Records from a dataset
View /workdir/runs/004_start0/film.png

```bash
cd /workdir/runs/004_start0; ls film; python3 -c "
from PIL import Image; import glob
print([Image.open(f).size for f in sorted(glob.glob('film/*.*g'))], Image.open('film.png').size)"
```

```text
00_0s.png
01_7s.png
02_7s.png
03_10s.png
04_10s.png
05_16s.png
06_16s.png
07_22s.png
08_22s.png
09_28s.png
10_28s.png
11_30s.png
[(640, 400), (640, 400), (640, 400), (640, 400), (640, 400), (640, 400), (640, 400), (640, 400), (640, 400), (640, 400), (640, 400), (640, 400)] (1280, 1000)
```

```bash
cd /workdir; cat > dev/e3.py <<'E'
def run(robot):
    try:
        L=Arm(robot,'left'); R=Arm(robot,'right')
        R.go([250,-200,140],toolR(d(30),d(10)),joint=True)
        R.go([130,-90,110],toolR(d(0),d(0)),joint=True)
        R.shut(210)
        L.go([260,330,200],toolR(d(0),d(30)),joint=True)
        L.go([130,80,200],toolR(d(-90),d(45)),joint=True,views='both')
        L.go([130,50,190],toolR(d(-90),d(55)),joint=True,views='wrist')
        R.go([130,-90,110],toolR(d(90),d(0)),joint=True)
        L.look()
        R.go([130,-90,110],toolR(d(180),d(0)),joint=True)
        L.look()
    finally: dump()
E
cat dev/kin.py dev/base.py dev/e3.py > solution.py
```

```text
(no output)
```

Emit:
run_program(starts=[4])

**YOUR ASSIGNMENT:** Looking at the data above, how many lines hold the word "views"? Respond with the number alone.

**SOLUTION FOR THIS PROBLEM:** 2